"It's really special that, with a book about female friendship, we have genuinely become friends through doing it,” says Lauren Ace. She is talking about illustrator Jenny Løvlie, and the pair’s début picture book The Girls, which was published in 2018 and went on to win Illustrated Book of the Year at the Waterstones Children’s Book Prize. The duo didn’t meet in person until after the book was complete, but from the beginning it was clear they shared a creative vision. Løvlie was asked to create some sample pages ahead of being signed up. “I did individual character studies for each of them, in all the different ages as they grew up,” she recalls. Ace was “blown away... I asked, ‘How did you get inside my head?’” Their friendship was cemented on tour for The Girls, in what now sounds like an idyllic hot summer of school and bookshop events.
The bond between the two women is evident when I speak to them via video call in December, Ace in London and Løvlie in Cardiff. In April, Little Tiger imprint Caterpillar Books will publish The Boys, a companion picture book to The Girls. It’s a standalone text, although eagle-eyed fans will spot some connections. After the success of The Girls, a book about boys, Ace explains, felt like the obvious next step. “But for that reason I almost didn’t want to do it. I was really conflicted.” The clincher was seeing how strongly boys reacted to The Girls; at events, children and their parents told the pair how they would love to see a similar book featuring male characters. Not everyone was convinced, however. Løvlie was shocked by some of the dismissive comments. “We were told, ‘Boys don’t have those friendships.’ One woman actually said, ‘I don’t want my son to grow up a wet lettuce!’” Attitudes like this made the book feel all the more necessary.

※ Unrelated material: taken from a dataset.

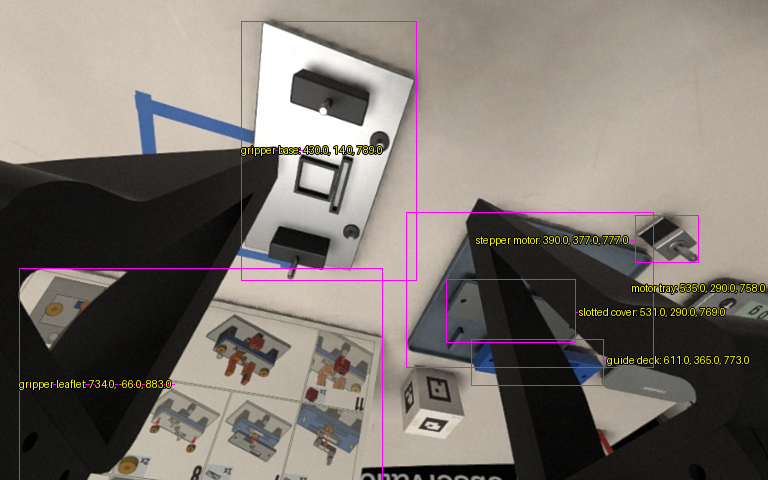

The Boys follows the lives and friendships of four boys—Rey, Nattie, Bobby and Tam—through the years from childhood to maturity. We meet them first on a carefree day at the beach. The coastal setting was an important starting point for the book, and both creators have a strong affinity with the sea; Ace grew up in South Wales and Løvlie on a remote Norwegian peninsula. The beach forms a touchstone for the boys’ friendships, as they play and learn, and later grow and discover themselves as individuals. The Girls was very much rooted in the lives of Ace and her female friends, and this time she felt nervous about “getting it wrong” in writing outside her own experience.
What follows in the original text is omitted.